The DEA apparently ordered the U.S. Customs and Border Patrol at Louisville International Airport to hold a 250-pound shipment of hemp seeds from Italy in contravention of industrial hemp policy included in the 2013 Farm Bill.

Huffington Post reports:

The Drug Enforcement Administration has seized a batch of seeds that were intended to be part of the launch of Kentucky's legal hemp industry following congressional legalization of the crop for research purposes.

The DEA has offered a wide variety of explanations to Kentucky officials perplexed at the seizure. "They're interpreting the law a hundred different ways," Kentucky Agriculture Commissioner James Comer (R) told HuffPost. "The only way they're not interpreting it is the way it actually reads."

Comer said that he met with Kentucky Sens.

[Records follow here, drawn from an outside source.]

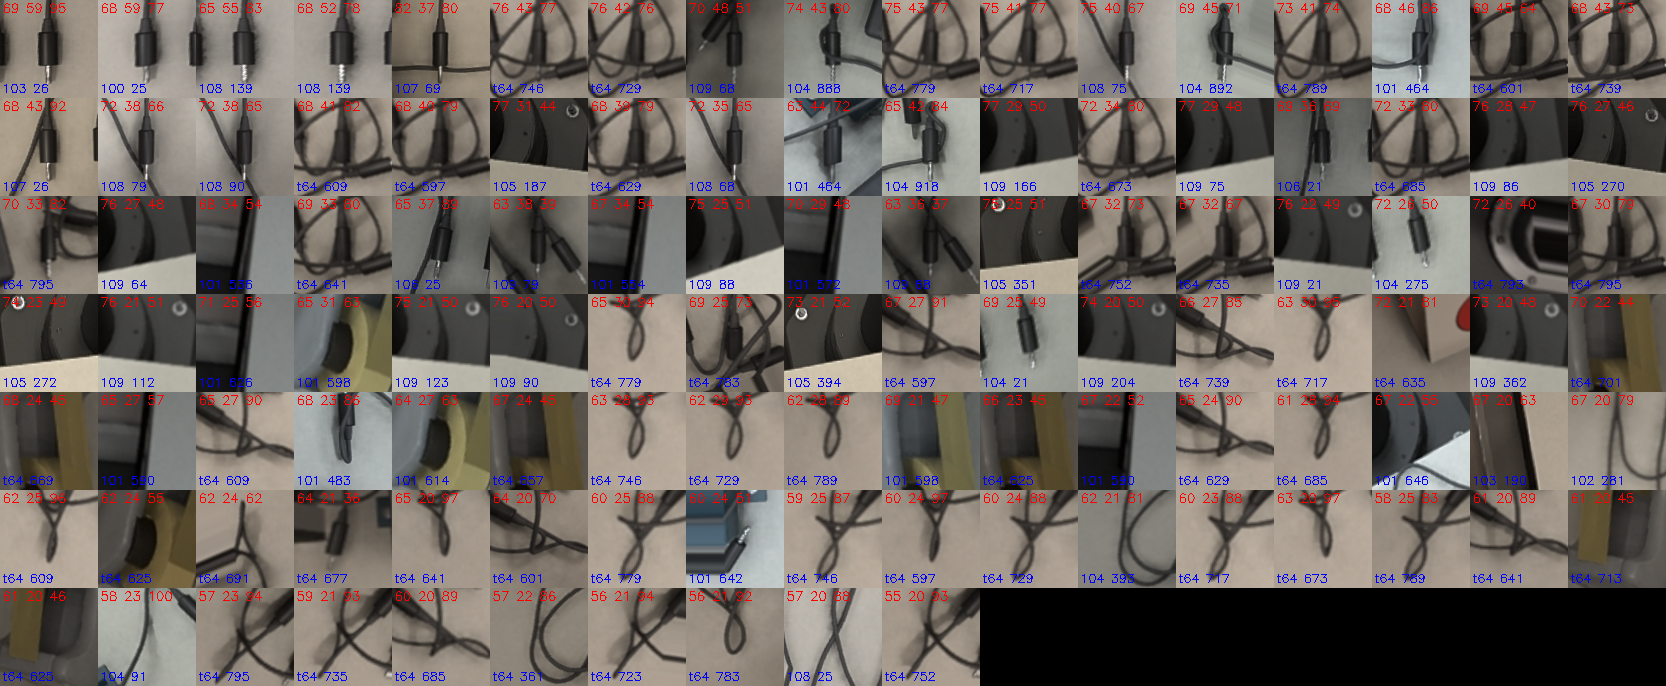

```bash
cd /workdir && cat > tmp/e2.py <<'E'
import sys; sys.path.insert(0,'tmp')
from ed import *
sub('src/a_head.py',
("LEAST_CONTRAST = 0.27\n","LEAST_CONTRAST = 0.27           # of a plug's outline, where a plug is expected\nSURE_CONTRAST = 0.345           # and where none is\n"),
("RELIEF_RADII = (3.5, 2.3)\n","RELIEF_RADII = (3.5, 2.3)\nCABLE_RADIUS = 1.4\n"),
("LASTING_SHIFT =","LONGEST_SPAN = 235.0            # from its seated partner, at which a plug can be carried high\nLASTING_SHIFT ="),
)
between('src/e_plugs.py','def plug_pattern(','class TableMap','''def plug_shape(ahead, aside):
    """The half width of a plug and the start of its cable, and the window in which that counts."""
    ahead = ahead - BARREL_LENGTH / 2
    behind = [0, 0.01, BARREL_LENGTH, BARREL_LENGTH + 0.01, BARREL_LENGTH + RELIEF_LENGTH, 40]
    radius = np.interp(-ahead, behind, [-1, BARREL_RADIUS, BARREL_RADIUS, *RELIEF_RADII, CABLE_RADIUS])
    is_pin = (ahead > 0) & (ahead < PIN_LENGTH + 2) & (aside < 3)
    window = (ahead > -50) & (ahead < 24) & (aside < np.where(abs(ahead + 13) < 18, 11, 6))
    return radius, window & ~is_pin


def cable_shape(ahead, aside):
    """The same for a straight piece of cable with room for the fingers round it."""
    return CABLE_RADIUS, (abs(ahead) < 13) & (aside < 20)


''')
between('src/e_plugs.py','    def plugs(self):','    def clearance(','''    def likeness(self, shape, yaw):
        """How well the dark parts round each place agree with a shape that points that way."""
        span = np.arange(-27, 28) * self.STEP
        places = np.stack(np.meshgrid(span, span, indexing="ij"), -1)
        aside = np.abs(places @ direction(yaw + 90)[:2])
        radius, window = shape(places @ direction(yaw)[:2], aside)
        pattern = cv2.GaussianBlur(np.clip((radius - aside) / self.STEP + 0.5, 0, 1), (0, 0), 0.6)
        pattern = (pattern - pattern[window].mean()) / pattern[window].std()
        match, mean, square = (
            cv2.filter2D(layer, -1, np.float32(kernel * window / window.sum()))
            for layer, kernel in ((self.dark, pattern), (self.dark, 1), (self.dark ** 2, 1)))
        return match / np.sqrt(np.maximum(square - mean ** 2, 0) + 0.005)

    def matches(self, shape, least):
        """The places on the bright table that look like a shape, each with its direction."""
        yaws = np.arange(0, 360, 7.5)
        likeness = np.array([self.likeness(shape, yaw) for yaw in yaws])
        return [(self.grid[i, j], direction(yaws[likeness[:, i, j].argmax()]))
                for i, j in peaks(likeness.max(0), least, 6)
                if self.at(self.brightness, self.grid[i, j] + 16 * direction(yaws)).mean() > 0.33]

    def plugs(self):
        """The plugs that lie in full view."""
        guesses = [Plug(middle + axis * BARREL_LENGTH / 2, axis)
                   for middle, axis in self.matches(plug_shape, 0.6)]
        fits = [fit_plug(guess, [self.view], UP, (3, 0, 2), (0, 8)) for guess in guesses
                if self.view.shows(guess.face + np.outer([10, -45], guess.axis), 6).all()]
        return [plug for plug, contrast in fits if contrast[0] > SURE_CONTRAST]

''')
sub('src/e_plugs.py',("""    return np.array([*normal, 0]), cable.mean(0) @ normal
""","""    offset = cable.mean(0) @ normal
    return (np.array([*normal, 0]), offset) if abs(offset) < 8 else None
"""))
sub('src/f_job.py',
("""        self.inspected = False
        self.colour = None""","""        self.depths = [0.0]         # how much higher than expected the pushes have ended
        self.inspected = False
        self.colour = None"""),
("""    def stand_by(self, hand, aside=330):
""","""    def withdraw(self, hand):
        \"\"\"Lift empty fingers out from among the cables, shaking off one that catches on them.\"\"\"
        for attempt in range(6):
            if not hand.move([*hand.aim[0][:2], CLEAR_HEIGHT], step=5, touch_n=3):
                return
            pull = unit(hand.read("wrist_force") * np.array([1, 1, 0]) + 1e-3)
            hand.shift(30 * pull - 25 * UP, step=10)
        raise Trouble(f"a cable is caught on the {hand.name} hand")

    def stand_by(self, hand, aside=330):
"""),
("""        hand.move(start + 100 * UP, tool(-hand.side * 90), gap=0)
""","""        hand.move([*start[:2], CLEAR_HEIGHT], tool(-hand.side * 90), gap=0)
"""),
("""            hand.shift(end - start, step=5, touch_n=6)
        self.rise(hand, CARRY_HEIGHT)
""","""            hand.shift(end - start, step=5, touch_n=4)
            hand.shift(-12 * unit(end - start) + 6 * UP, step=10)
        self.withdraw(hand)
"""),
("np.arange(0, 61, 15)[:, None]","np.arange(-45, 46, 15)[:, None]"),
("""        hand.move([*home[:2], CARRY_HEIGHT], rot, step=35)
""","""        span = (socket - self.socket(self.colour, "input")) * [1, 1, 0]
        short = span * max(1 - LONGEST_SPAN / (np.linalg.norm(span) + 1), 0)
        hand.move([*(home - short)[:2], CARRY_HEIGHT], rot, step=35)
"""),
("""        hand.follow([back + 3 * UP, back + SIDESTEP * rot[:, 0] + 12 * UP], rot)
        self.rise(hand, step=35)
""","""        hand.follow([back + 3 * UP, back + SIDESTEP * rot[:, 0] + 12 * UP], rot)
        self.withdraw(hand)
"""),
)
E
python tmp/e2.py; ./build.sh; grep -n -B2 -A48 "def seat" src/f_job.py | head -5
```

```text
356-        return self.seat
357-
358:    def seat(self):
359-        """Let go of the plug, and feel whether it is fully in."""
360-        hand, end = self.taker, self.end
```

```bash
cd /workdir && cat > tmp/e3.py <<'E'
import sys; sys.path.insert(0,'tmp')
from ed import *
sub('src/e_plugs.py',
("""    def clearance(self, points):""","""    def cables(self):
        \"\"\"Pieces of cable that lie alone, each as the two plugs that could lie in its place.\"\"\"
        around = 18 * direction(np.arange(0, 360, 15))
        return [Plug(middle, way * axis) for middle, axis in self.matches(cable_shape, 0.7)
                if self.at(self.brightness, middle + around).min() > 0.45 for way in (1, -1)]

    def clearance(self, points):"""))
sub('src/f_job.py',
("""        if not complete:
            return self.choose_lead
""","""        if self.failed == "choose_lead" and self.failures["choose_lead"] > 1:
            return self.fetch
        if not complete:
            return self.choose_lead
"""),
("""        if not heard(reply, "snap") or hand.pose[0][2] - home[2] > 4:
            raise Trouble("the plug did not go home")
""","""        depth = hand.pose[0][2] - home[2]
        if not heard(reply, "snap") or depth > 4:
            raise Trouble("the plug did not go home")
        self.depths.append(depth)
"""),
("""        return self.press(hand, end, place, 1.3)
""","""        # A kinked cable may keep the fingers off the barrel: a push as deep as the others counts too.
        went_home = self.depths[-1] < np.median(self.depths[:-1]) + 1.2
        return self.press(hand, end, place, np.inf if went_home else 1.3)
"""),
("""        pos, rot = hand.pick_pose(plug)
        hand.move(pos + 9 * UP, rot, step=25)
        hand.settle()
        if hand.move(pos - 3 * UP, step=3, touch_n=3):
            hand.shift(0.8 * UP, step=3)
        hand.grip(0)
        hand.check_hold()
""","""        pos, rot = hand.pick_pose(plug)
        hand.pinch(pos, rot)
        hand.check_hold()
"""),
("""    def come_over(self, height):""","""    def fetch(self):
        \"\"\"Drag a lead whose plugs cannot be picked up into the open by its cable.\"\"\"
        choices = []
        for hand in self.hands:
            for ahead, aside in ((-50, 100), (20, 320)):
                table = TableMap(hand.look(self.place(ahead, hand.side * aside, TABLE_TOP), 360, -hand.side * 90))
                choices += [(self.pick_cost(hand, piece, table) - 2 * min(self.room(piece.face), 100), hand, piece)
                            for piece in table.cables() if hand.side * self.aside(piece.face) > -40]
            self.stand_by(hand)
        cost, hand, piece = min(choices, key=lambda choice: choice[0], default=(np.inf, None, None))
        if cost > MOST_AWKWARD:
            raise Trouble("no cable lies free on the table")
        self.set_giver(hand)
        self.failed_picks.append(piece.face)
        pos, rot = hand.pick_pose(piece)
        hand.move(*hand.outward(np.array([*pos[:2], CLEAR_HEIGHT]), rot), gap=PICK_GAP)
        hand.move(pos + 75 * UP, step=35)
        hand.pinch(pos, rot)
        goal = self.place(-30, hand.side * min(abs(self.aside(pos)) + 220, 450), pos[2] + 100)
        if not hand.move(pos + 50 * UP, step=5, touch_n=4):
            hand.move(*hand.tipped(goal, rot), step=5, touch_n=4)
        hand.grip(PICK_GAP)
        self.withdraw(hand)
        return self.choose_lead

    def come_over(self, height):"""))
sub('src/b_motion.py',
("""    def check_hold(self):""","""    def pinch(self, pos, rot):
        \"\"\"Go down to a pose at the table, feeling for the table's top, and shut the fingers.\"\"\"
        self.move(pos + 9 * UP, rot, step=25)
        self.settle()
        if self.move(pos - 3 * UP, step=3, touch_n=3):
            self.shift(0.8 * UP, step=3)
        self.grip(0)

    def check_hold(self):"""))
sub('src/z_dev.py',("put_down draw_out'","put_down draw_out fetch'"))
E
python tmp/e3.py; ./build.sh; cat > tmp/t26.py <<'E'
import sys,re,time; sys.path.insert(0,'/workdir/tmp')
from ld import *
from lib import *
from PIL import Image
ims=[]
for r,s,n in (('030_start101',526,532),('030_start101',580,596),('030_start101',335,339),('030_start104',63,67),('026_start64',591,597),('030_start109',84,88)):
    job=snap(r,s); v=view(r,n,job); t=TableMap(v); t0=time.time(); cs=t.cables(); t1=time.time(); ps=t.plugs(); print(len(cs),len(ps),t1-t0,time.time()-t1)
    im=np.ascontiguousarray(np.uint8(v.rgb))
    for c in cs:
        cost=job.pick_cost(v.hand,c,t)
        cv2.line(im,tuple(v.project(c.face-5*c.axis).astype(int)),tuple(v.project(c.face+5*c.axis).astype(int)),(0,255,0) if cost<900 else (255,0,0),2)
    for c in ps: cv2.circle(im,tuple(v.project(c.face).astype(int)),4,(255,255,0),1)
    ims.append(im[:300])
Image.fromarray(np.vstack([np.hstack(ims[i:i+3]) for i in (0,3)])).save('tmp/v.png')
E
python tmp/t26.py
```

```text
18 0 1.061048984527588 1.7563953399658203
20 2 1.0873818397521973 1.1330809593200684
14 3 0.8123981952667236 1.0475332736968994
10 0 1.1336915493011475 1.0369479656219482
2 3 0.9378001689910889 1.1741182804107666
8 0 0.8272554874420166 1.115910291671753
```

Mitch McConnell (R) and Rand Paul (R) this past weekend and relayed to them the DEA's claim that it was simply following the intent of the recently passed Farm Bill, which includes a passage championed by McConnell that allows colleges and state departments of agriculture to cultivate hemp for research purposes.

Read more.

This is just the latest example of a government agency unwilling to relinquish any of its perceived authority. Other sources indicate the DEA wants Kentucky to apply for a special DEA permit, a process that could take almost six months, effectively putting off this year's planting of industrial hemp for research purposes in Kentucky.

On a somewhat-humorous side note, Comer points out to HuffPo that Kentucky already has hemp seed on hand and plans to go ahead with their ceremonial planting on Friday, despite the DEA's seizure of this latest shipment.

During his time in Congress and on the Presidential campaign trail in 2008 and 2012, Dr. Ron Paul  was a longtime champion of industrial hemp and its many commercial uses. His legislation, the Industrial Hemp Farming Act, which would reclassify industrial hemp as a plant distinct from the definition of "marihuana" in the Controlled Substances Act of 1971, was reintroduced this Congress as H.R. 525, by Kentucky Representative, Thomas Massie (KY-4). Massie, along with Senator Rand Paul and Senator Mitch McConnell, helped to ensure the provision allowing for the cultivation of industrial hemp for research purposes was included in the most recent iteration of the Farm Bill.